View Full Version : to moms of children with autism

04-04-2012, 11:21 PM
A friend with a newly diagnosed 2yo with moderate PDD (on the spectrum) asked me this question,and since my son is atypical (of course all kids on the spectrum are unique) I wasn't sure how to answer her.
She wanted to know if the signs of autism get worse over time? Do they get more "autistic " as they get older? Is there an age at which things level out?

I dont' know if there even is an answer to this,but just thought I'd throw it out for other moms to reply.

In my son's case, he has gotten worse in some areas,and improved in others. He used to say 14 words total,and did about 7 signs. He lost all of those between the age of 3 1/2-4 1/2. I dont' know why. He was diagnosed PDD-Nos at age 2, and at age 4 1/2 severe autism. I have been told a hallmark of true autism is losing skills.

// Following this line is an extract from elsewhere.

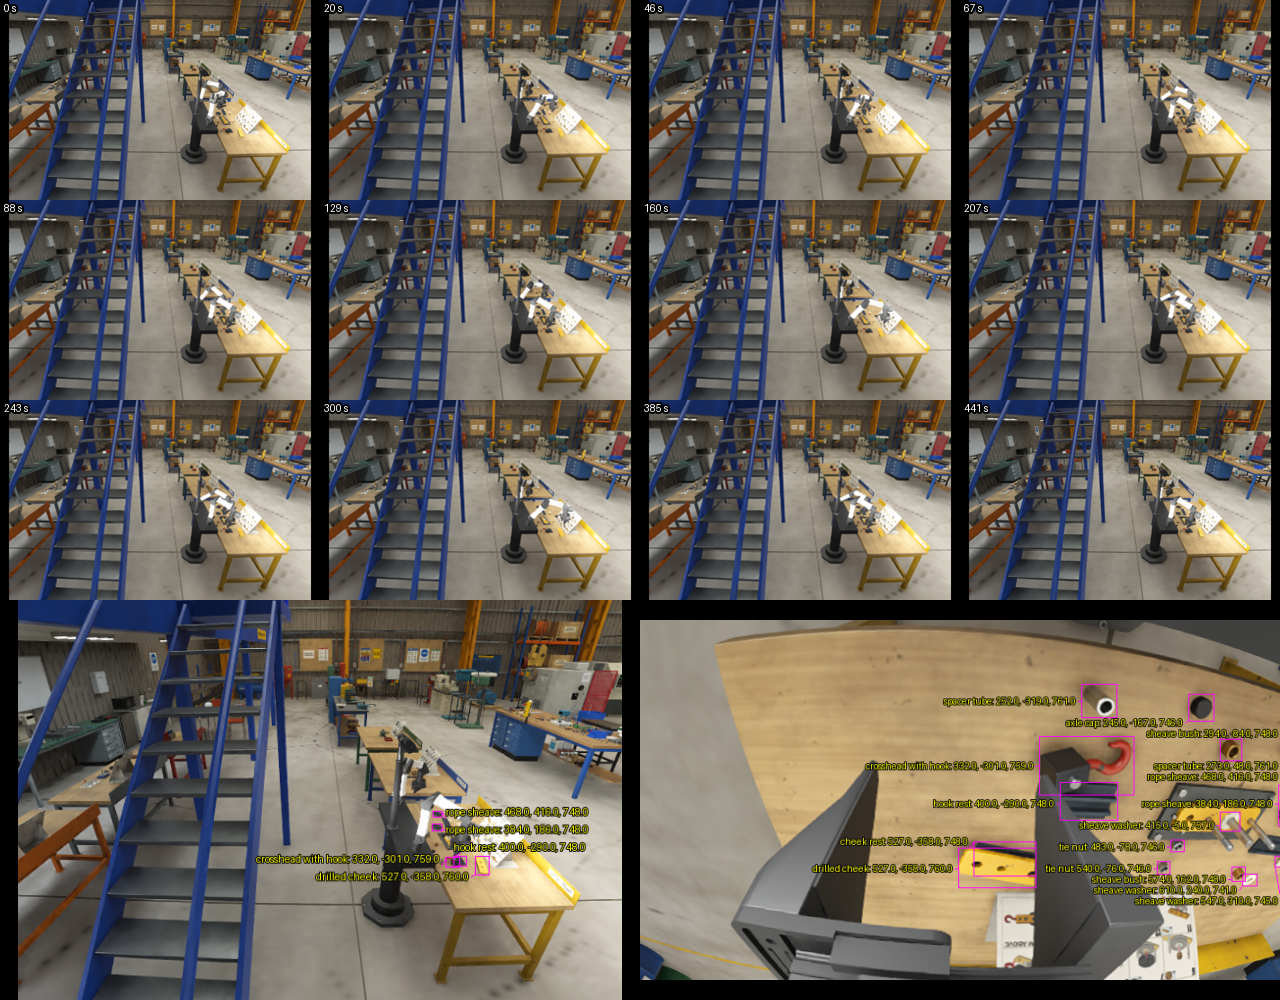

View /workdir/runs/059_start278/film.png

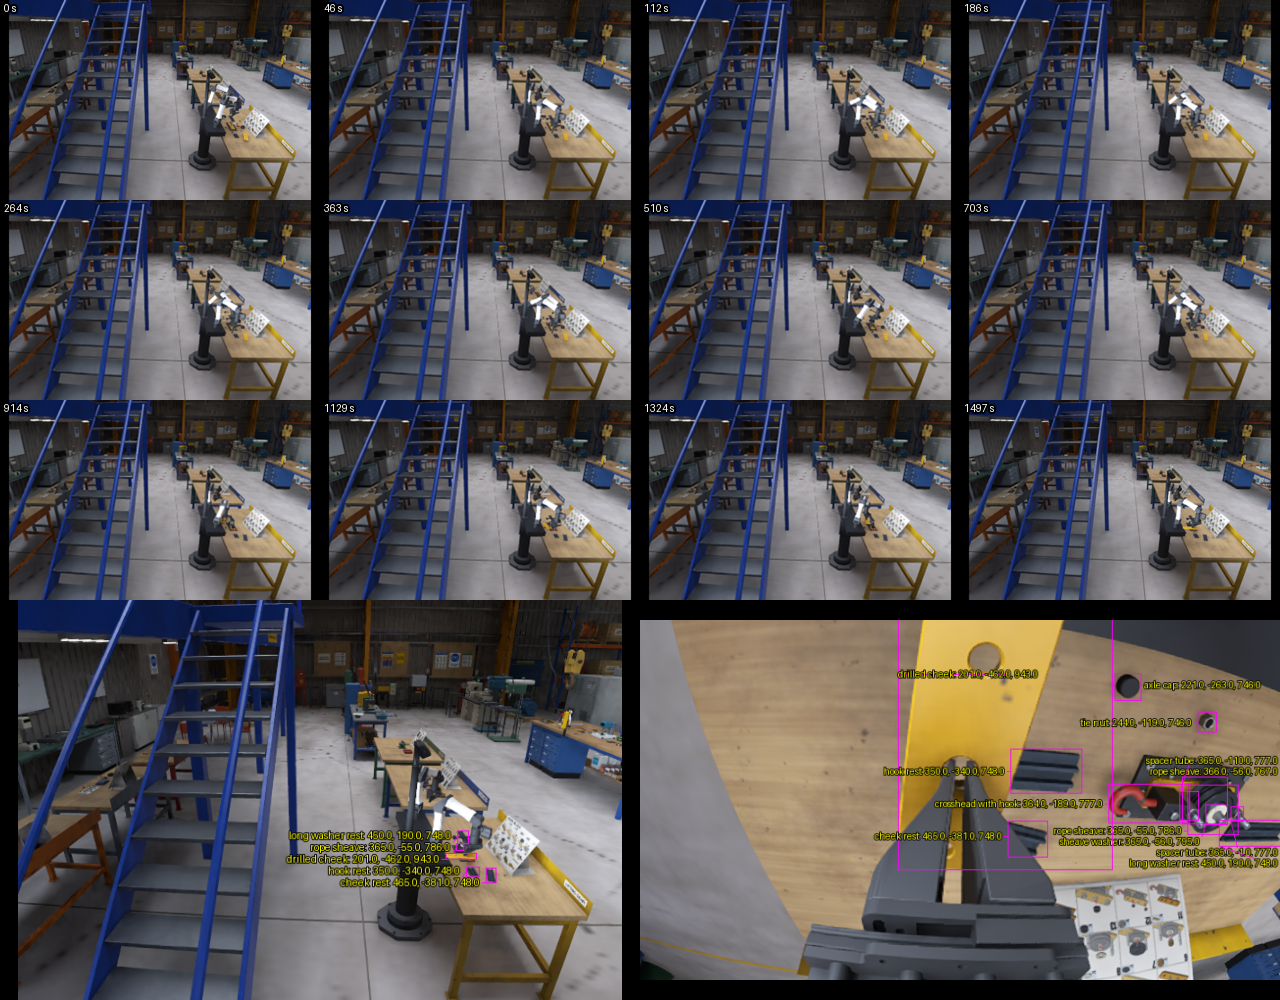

But other things in my son have improved, his eye contact for one, and his ability to communicate using PECS, and /or grabbing my hand pulling me to something. some of his stimming behaviors are lessened,too. Other new behaviors started showing up recently. :unsure:

04-04-2012, 11:50 PM
I truly think that starting interventions early are what keeps kids on the spectrum from getting progressively worse now. Twenty years ago, no therapies meant the kids grew up without learning how to cope with sensory issues, how to learn, etc., so they made no growth, no progress.

I do know that it is typical for spectrum kids to regress off and on. We've experienced that and our dev ped told us it was typical to regress, but therapies should continue and they eventually level off. We saw moderate regression followed by a huge growth period over about a 12 month time frame. BTW, our regression was about the same time--around age 4.

Lisa TN
04-05-2012, 11:13 PM
My son is now 22 and his behaviors were severe and his language skills extremely limited as a small child. Once he finally started talking (around age 5) the behaviors substantially subsided. Even when he had limited communication skills, there were consequences for his actions. I had an in-home daycare and had no clue he had autism (so little was known about it back then) and sometimes wonder if I would have let things slide more had I known.

Over the years, there has been some regression of skills - when he hit puberty and when he had major health crises (ulcerative colitis, frequent hospitalizations, blood transfusions, surgeries). He usually regained those skills quickly, though.

As far as behaviors - if he doesn't want to do something, it's a lot harder now that he's over 6 feet tall but he still respects authority (and unfortunately, any adult seems to be an authority figure which is a problem in and of itself) and will usually do as asked after he understands why or that there will be consequences for not doing so.